= Artur Ustian =

Russian - Armenian political scientist

Artur Rustamovich Ustian (Արթուր Ռուստամի Ուստյան; Артур Рустамович Устян; born 1973 in Tbilisi) is a Russian - Armenian political scientist. He earned his doctorate in 2002.

Ustian is the dean of the faculty of economics of Moscow Stolypin Regional Humanitarian Institute.
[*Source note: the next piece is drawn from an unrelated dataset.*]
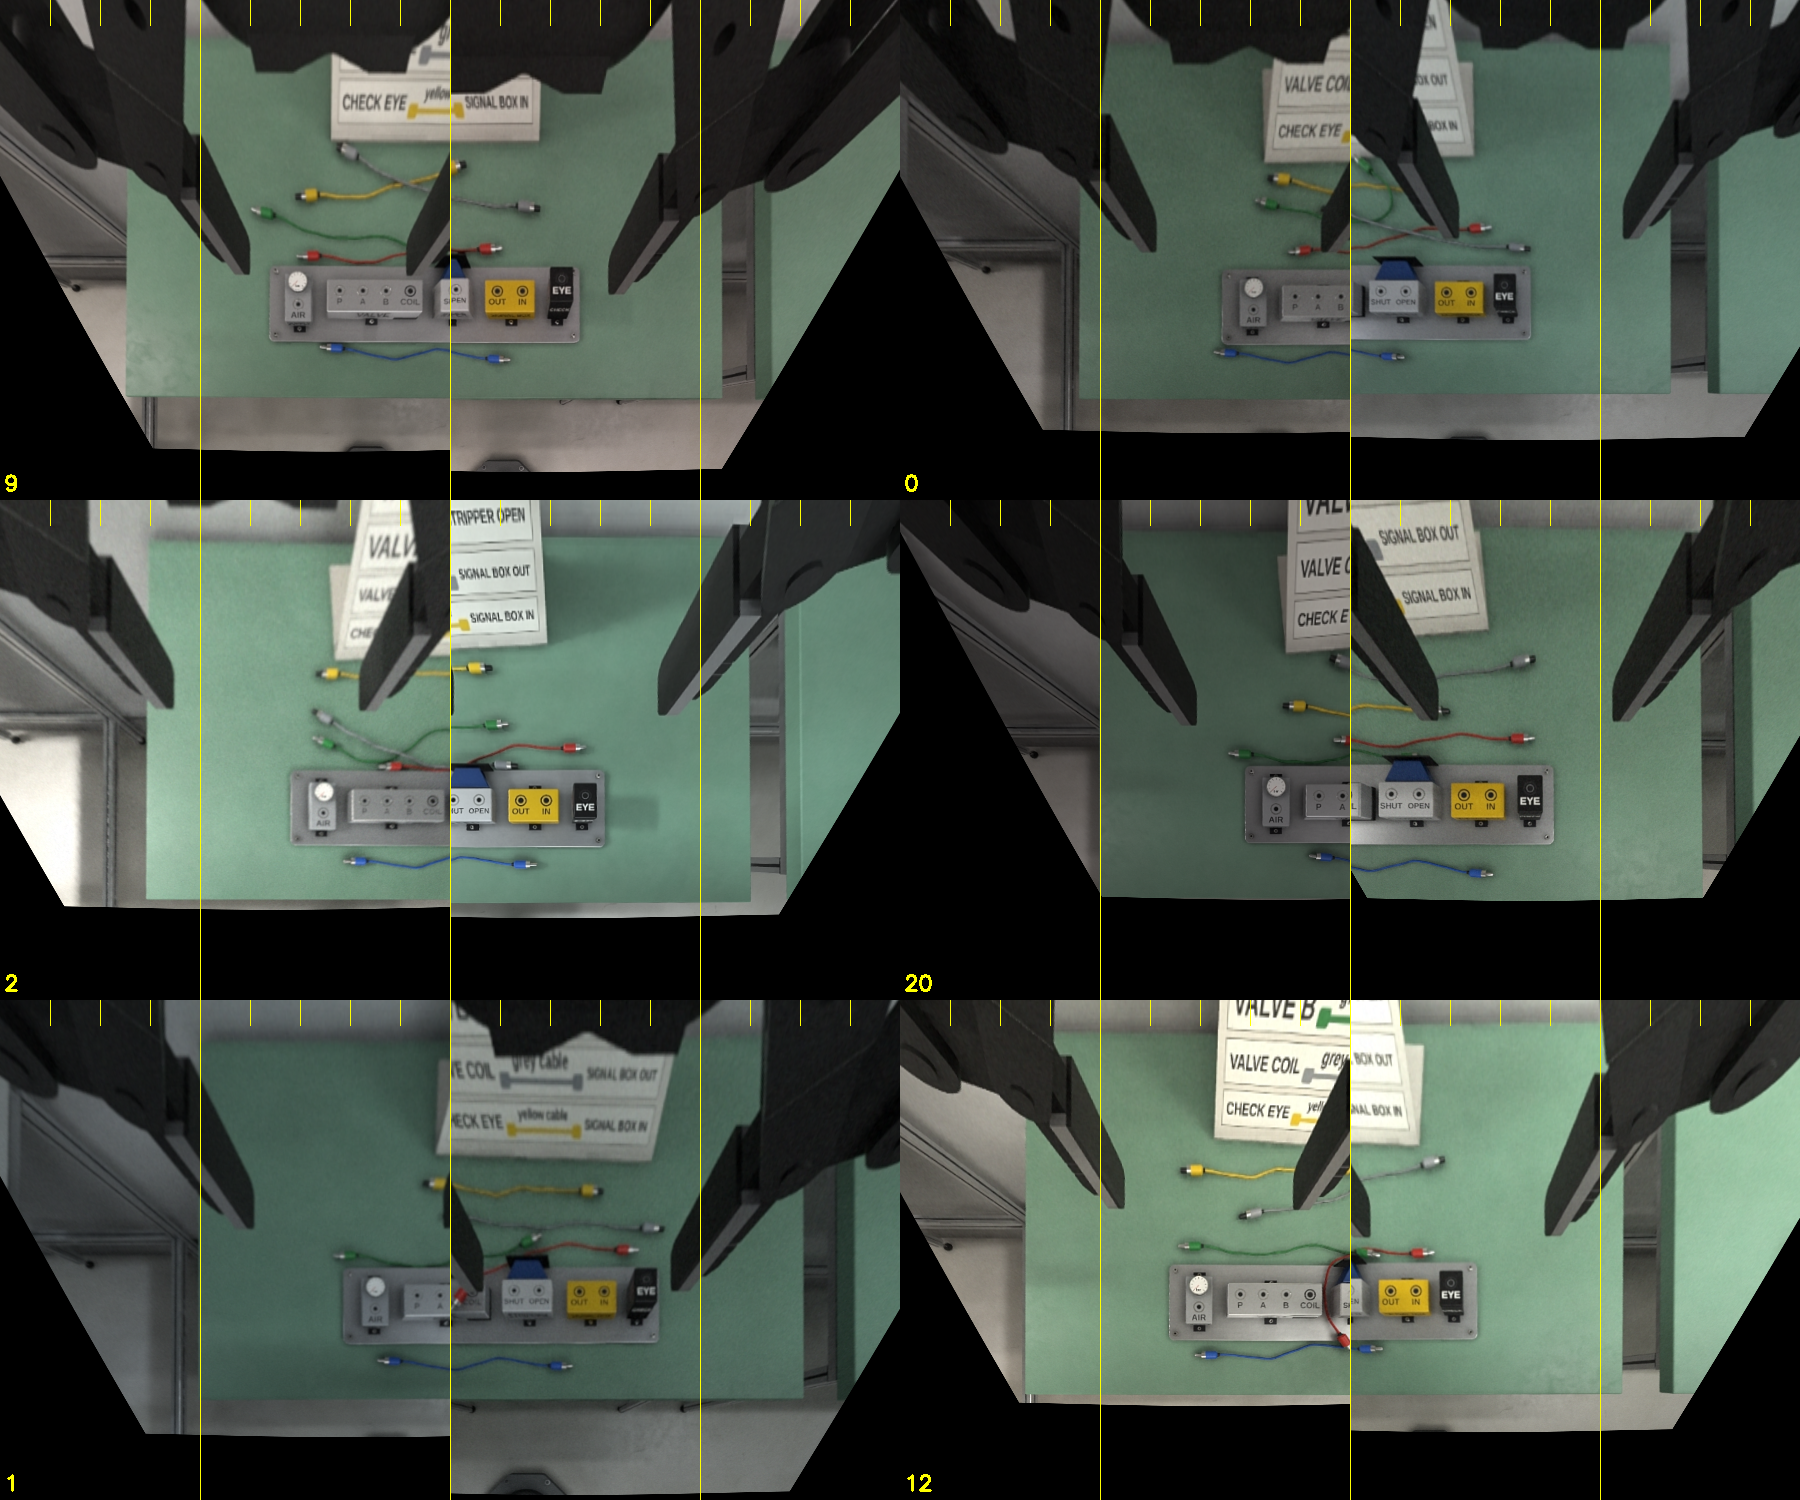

His works explore the topic of the development of Russia and the era of neo-Byzantium.

==Books==
- Неовизантизм как евразийская геополитическая стратегия развития России в XXI веке. - Москва.: Институт Социальных Наук, 2002.
- Политическая концепция неовизантизма. - Москва.: Институт Социальных наук, 2003.
- Политическая философия неовизантизма. - Москва.: Институт Социальных наук, 2005.
- Основополагающие принципы и подходы по созданию Христианской политической системы и Президентской Монархии в России на основе политической философии неовизантизма и христианского социального учения. - Москва, 2007.
- Политическая философия ареввизма. - Москва, 2007.
- Политическая философия русского византизма и ареввизма. - Москва, 2009.
- Византийская политология: теория и практика. - Москва., 2009.